The latest edition of the biennial ‘State of the World’s Forests’ (SOFO) report launched by U.N. Food and Agriculture Organization (FAO) on the eve of the World Forestry Congress in Seoul lays out the critical role of trees and forests in addressing multiple global environmental, health and economic crises. It offers “pathways” for this potential to be effectively realized.

Scientists at the Center for International Forestry Research and World Agroforestry (CIFOR-ICRAF) have been exploring the multiple roles of tropical trees and forests in building inclusive, resilient, and sustainable economies for decades.

In the Amazon Basin, where agricultural expansion and climate change threaten to push the biome past an irreversible ecological “tipping point“– with dire consequences at both the local and global level – the need to value, protect, and restore forest ecosystems is particularly pivotal.

We asked Manuel Guariguata, a principal scientist for CIFOR-ICRAF in Peru who specializes in tropical forest ecology and forest management for production and conservation, for his reflections on what the new SOFO report might mean in the Amazonian context.

Q: How have the interlinked crises of climate change, biodiversity loss and the emergence of new diseases made their presence felt in the Amazon over the past two years?

A: The capacity of tropical countries to address forest conservation may have been undermined by the COVID-19 pandemic. The total area deforested across the global tropics during 2020 was double that of the previous year’s; across the Amazon, the deforestation area increased by 150 percent. Shutdowns and budget restrictions of environmental agencies, as well as redeployments of law enforcement personnel to tackle the pandemic, paved the road for an increase in illegal activities.

Corporate zero-deforestation commitments may have also been relaxed during the pandemic, in order to maintain the provision of agricultural products to importing countries during COVID-19 lockdowns. In the Peruvian Amazon, forest cover loss in 2020 increased by about 37 percent on 2019 levels, along with an increase in violent incidents against Indigenous leaders and environmental defenders.

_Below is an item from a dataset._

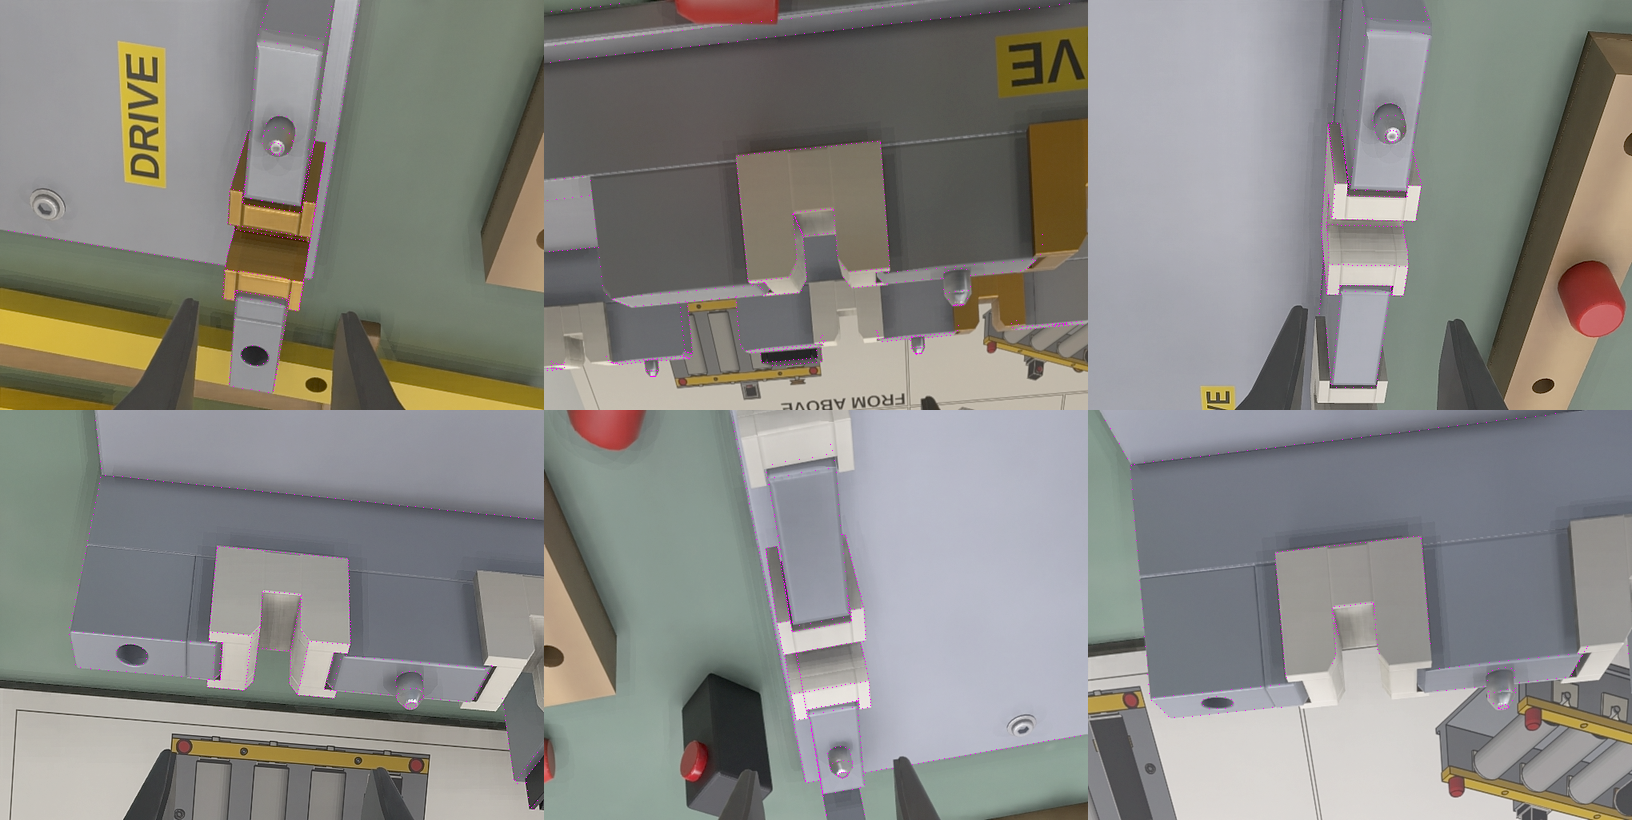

COVID-related lockdowns also prevented many people from accessing treatments for non-COVID infectious diseases. The latest World Health Organization malaria report revealed that in 2020, 14 million more cases were recorded than in 2019; there were also 69,000 more deaths, with more than half of these associated with disruptions in the provision of malaria prevention, diagnosis, and treatment due to the pandemic. For example, in the Amazon region of Loreto, COVID-19 led to near-complete closure of the primary healthcare system during 2020, which hampered the diagnosis and treatment of endemic, mosquito-borne diseases such as dengue, chikungunya and malaria.

 

Q: The report outlines several pathways for supporting economic and environmental recovery simultaneously. How best might this be done in the Amazon context? What specific challenges exist for supporting “green recovery” there?

A: The report mentions halting deforestation as a key pathway. In an Amazonian context, particular attention should be given to the demonstrated role of Indigenous and local communities in this regard. It should be noted that almost half of the intact and primary forest cover across the Amazon Basin falls within formally-recognized Indigenous lands. A recent FAO report showed that from 2000 to 2016, basin-wide forest loss declined by five percent in Indigenous forestlands, compared to 11 percent outside of these. This clearly translates into massive amounts of retained carbon and reduced greenhouse emissions, and underscores the need to further strengthen collective territorial rights, while promoting community-based, sustainable forest use.

Q: How do the key messages in SOFO2022 align with the situation in the Amazon more generally? Is there anything that, from your perspective, deserves more emphasis?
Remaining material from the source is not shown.